Danielle’s eyes bulged. “If I may, General—”
“No, Inspector Barnea, you may not. Instead you will be driven to an Israeli military airfield where you will board a jet that will take you back to London. Consider yourself on leave. You can use some time off. Your plane’s waiting. I want you in the air in thirty minutes.”
Arguayo had his private car, a Mercedes, drive Danielle to the airfield. Ben followed her there in a U.N. vehicle and joined her on the Tarmac near a small jet sitting on the runway, its engines revving.
“Arguayo wants you out of here very badly,” he noted.
“I don’t care. What I’m looking for now isn’t in Israel anyway.”

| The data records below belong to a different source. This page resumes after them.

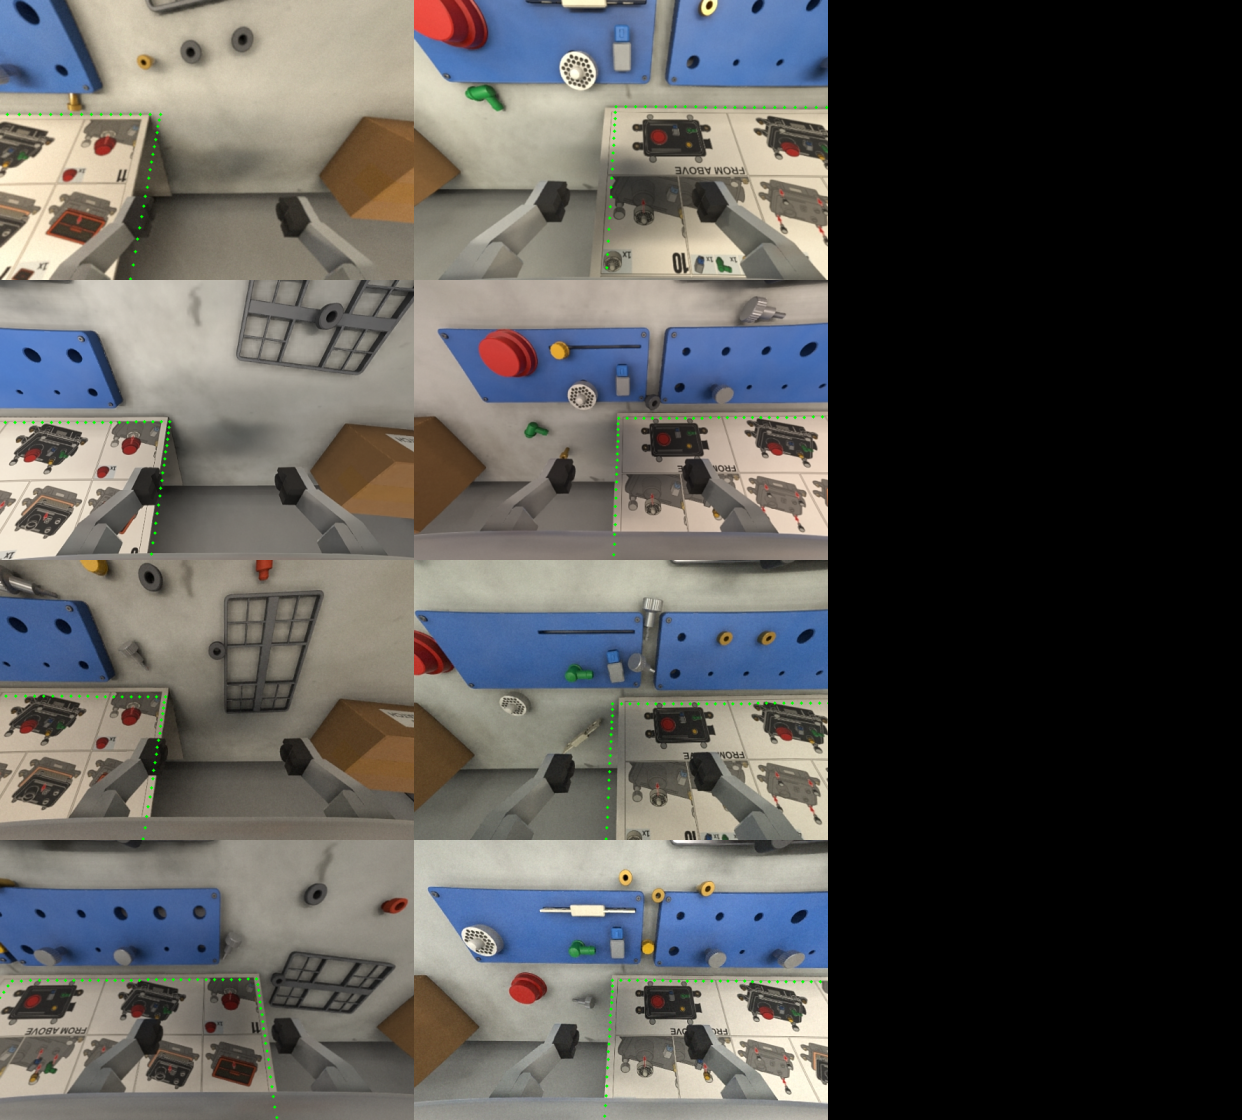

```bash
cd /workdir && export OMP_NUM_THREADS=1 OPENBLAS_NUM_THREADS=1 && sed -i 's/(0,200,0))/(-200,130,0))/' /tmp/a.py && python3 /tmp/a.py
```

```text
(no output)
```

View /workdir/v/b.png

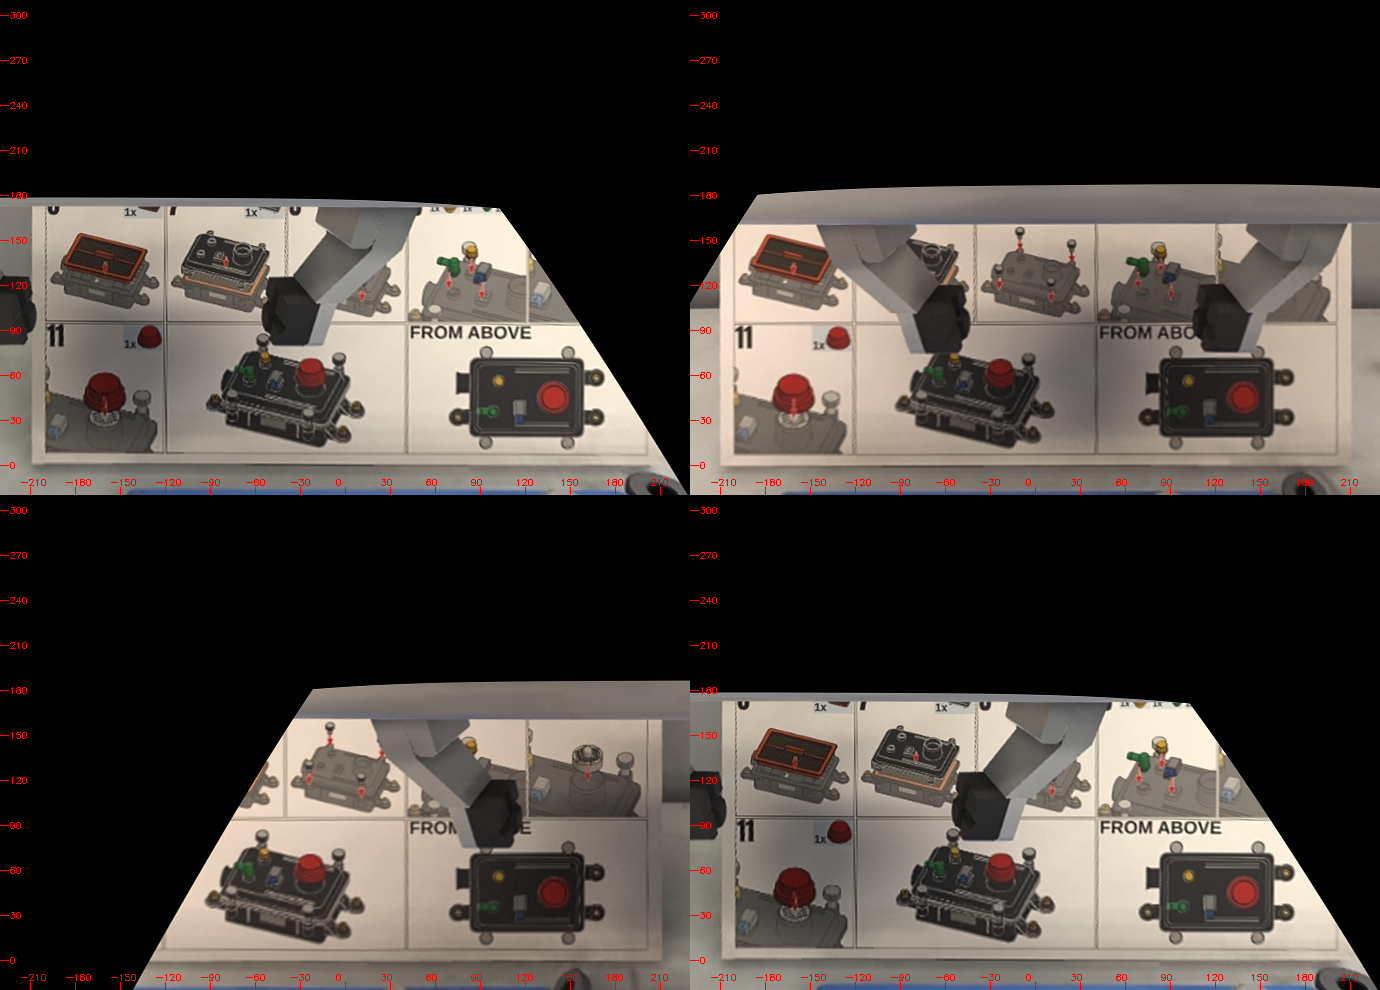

“He’ll be monitoring calls in and out of my phone,” Ben reminded, “to see if we speak.”
“Then we won’t, at least for a few days.”
“This might all be wrapped up by then.”
“You really believe that, Ben?”
“Not for a second.”
They hugged briefly, then Danielle walked off to the jet alone. Ben watched her climb on board, shielding his eyes from the sun. As soon as the door closed behind her, he drew his phone from his pocket and dialed Colonel Nabril al-Asi.
“So glad to hear you weren’t injured last night,
Inspector,” al-Asi greeted.
“How’d you know it was me, Colonel?”
“I figured I’d be hearing from you as soon as Chief Inspector Barnea exited Israel.”
Ben watched the small jet begin its taxi down the runway. “You never cease to amaze me.”